“It’s only the first step that I have taken, remember,” he admonished. “But, as Saint Augustine said, it’s the first step that counts. The miser’s gold is somewhere at the bottom of the lake.”
There followed an interval of astounded silence. It was broken by Roy with an exclamation of bewilderment:
“But—” he began. Then, he halted in confusion. He had been on the point of saying something concerning the secret vault in the music-room, and had checked himself only just in time. The others, however, had given no attention to his utterance, and he sighed with relief. It had flashed on him that his own knowledge in a way corroborated the statement by Billy, inasmuch as he found the vault empty.
“How? How?” Saxe was clamoring; David added his insistence.
Billy Walker preened himself with all the pride of a great discoverer, as well he might.
“It was simplicity itself,” he assured them. “It was only necessary for me to learn music, and the matter soon became clear.” Saxe and the others fairly gaped at the naïve assumption on the part of their friend that, in five minutes, he had mastered the art, but they did not care to question his complacency just then. “Being unhampered by over-much technique,” the oracle continued, with buoyant self-satisfaction, “I was able to investigate with an open mind, examining all the facts.” He paused to grin exultantly on the expectant trio, and then resumed his explanation:
“I had before me two determined facts, which gave no information in themselves, but required perhaps only the addition of other facts to become significant.
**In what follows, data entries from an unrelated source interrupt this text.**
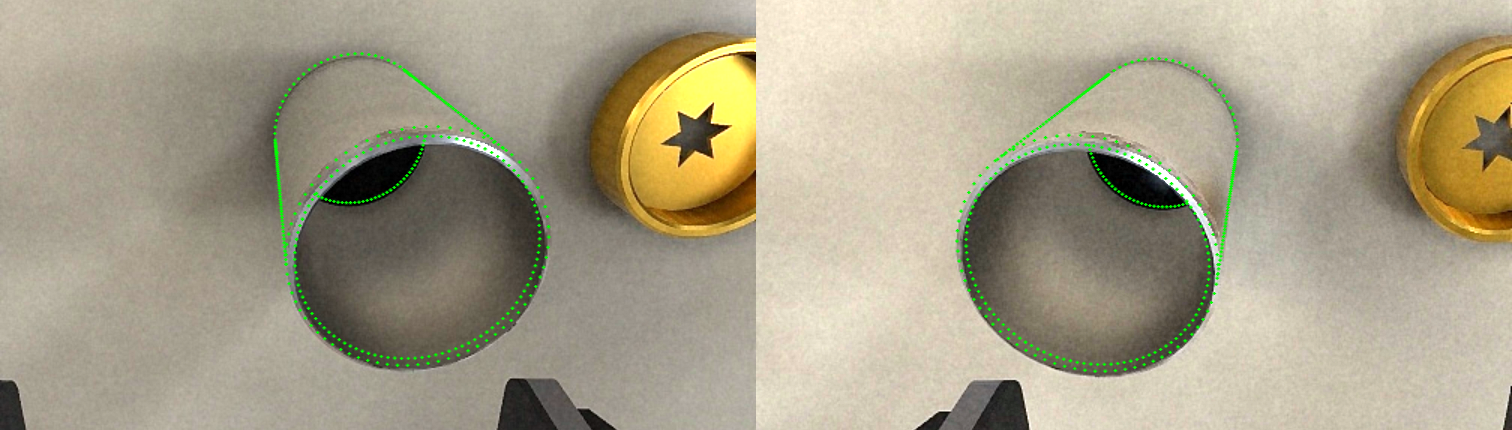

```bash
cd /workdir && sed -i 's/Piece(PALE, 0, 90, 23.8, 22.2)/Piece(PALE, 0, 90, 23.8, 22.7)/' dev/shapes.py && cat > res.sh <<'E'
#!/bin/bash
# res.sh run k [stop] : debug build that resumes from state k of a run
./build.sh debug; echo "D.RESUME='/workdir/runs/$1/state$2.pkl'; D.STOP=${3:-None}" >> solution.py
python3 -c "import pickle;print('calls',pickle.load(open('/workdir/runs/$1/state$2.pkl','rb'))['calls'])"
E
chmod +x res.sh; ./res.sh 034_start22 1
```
Now, observe this lone bit of music at the head of the page.” He held up the sheet, so that the others could note the phrase at the top.
“The first fact of which I was possessed,” Billy went on, “thanks to the tuition in music afforded me by Saxe, was this: that the letters of the fragment are, B, E, D, A, C, in such order. At the outset of my logical examination, I attempted variations in this order, as offering the simplest solution of the puzzle. After some experimenting, I became convinced that the secret was not concealed in a changed sequence of the letters. Next, then, I set myself to a consideration of the second fact. This consisted in the knowledge that the bit of music contained a measure that was not a measure. That is to say, there was the marking of a measure by two vertical lines, but nothing in that measure, neither notes nor rests. This impressed me as of importance in all probability. The same fact that led Saxe to disregard it, led me to scrutinize it with particularity.” Again, Billy paused, to allow his hearers a moment in which to meditate on the shrewdness of his reasoning. When he went on speaking, his voice carried a note of increased contentment:
“Above this measure that is no measure, this measure that is empty, I perceived a pointer, of a size sufficient even to have attracted the notice of my friend here, hide-bound in technique as he is—but it did not. The pointer directed attention straight to a letter—a letter placed exactly over the measure that isn’t a measure because it’s empty. That letter thus pointed out is L. It fitted very well into the blank place with the other letters. So, where before we had only, B, E, D, A, C, we now have, B, E, D, L, A, C.” Billy ceased speaking, and surveyed the others happily.